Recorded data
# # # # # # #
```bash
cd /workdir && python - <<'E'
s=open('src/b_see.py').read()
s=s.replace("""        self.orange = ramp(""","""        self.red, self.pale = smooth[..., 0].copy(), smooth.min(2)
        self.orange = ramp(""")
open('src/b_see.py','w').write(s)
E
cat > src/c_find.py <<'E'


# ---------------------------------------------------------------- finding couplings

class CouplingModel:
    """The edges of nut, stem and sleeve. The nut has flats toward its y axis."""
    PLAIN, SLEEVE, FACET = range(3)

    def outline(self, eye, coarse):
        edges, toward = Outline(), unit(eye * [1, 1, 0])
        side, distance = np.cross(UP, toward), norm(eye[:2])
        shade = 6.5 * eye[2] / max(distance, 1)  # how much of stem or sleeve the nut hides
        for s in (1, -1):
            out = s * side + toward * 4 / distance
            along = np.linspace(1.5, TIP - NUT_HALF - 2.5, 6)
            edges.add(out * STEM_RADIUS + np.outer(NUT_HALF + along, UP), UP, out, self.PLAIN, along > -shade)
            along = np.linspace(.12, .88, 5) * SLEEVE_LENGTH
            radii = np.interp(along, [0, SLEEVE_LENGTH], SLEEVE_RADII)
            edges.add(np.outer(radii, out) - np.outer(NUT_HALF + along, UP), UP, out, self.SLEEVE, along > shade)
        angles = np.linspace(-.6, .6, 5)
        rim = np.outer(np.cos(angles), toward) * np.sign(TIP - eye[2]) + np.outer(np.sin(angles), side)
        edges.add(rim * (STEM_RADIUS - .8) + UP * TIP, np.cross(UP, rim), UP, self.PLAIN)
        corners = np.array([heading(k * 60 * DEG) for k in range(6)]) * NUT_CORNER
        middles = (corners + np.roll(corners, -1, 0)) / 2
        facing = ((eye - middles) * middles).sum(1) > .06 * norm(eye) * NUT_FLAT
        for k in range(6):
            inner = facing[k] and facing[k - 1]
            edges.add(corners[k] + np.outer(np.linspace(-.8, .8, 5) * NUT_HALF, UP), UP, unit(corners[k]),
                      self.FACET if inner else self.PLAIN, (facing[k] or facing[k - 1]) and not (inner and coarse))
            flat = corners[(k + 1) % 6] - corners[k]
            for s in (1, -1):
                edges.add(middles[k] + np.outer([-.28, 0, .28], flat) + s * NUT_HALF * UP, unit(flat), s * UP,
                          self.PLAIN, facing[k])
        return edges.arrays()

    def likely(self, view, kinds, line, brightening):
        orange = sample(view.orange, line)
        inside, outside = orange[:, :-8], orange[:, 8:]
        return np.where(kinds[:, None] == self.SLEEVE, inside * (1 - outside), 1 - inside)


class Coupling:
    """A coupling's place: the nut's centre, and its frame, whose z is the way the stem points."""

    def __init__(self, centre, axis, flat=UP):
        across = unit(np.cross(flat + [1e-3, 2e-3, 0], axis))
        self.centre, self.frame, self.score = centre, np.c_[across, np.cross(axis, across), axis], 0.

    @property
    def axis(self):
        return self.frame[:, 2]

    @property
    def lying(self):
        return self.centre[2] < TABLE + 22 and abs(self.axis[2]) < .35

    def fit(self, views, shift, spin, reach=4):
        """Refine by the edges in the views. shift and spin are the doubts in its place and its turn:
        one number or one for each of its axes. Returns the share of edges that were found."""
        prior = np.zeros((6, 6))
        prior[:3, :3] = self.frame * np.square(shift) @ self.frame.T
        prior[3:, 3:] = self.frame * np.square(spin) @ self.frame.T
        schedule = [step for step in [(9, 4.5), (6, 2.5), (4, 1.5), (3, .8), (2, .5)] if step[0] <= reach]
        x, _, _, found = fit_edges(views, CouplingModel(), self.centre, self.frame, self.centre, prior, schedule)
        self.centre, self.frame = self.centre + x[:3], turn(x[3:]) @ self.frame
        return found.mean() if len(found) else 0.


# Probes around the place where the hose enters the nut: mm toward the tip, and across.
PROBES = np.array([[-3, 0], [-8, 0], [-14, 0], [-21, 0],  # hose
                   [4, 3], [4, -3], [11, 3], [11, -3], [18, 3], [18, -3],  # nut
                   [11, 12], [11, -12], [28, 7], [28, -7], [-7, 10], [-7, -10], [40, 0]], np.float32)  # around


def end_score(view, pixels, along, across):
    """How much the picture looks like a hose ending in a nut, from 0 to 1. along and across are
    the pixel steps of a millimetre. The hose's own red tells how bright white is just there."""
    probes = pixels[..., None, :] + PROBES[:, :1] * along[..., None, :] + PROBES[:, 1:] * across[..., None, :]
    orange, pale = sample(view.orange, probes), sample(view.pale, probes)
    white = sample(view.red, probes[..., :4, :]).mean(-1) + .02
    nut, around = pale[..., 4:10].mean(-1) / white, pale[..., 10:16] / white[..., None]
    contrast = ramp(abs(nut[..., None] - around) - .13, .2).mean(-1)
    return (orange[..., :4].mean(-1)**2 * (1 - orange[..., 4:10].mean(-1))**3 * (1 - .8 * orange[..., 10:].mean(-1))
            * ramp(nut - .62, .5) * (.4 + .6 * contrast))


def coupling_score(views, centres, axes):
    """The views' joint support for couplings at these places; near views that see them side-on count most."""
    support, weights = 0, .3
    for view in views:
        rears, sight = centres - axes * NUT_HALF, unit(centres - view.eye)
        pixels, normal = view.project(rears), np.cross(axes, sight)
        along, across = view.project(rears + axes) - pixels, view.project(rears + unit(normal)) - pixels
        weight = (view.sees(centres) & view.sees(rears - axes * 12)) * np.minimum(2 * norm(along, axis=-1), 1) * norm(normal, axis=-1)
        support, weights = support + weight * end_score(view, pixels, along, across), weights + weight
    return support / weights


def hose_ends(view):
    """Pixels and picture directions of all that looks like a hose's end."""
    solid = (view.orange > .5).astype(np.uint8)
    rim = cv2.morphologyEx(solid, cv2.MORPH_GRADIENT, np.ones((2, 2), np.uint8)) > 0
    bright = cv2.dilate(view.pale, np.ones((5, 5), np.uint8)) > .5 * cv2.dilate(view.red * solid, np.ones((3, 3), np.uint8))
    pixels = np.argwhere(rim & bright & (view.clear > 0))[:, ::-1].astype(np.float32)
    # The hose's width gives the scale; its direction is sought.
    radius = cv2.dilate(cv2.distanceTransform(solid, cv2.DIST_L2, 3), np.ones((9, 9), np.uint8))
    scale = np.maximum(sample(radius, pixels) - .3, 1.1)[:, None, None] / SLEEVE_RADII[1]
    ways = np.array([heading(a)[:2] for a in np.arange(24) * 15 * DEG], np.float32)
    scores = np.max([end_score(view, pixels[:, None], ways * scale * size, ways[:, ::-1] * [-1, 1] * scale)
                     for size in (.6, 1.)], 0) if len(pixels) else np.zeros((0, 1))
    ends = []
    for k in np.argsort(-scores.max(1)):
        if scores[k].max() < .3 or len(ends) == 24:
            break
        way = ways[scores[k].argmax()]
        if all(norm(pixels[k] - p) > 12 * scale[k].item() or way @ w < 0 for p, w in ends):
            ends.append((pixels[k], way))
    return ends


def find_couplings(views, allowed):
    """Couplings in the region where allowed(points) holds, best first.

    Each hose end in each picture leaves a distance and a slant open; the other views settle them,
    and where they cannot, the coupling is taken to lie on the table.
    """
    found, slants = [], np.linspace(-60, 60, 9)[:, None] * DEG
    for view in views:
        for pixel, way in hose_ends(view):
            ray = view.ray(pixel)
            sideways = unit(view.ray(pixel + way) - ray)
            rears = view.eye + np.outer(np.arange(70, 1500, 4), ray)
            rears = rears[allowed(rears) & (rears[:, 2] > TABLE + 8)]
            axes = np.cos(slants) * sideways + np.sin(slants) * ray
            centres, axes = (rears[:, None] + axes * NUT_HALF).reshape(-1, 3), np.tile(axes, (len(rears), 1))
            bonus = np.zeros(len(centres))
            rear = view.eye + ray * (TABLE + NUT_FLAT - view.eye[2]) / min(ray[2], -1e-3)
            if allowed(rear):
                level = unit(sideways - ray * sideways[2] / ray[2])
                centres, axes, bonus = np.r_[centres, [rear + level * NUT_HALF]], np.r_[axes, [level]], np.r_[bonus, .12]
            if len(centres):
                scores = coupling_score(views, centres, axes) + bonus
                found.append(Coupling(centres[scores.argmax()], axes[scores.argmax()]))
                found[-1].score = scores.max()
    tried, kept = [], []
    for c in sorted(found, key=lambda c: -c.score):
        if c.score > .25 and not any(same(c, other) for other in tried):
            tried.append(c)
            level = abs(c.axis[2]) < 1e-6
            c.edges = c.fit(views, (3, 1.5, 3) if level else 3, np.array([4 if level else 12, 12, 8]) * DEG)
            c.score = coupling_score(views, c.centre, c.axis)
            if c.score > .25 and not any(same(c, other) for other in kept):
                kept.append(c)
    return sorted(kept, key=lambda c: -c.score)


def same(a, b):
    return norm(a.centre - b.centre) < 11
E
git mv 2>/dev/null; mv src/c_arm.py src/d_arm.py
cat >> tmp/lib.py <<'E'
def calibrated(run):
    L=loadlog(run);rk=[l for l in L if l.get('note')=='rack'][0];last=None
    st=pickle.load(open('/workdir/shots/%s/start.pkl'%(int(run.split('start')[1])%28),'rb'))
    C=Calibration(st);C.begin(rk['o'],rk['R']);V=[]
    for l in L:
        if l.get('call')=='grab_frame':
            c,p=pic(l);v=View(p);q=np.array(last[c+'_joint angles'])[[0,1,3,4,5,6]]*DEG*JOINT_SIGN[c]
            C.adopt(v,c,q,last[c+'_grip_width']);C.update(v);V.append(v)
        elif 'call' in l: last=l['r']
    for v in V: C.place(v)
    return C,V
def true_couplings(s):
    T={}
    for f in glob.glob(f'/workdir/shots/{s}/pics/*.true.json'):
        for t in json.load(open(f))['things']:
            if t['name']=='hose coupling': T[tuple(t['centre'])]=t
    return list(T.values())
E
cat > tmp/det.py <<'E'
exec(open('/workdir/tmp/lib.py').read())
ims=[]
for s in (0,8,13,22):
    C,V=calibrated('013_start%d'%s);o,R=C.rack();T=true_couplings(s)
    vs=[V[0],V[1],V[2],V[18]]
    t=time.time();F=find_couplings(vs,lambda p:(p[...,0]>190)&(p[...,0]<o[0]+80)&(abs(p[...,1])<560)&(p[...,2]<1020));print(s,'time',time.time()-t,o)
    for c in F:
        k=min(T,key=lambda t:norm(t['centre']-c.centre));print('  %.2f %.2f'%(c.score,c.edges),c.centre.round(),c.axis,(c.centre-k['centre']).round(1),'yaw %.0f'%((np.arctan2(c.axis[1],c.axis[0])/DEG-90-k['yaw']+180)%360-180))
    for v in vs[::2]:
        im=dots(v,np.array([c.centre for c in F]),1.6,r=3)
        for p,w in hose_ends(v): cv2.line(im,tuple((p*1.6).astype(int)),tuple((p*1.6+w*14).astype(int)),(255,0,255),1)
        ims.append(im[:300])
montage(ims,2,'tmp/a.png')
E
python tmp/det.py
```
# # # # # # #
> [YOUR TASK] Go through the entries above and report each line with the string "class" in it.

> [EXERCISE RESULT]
class CouplingModel:
class Coupling:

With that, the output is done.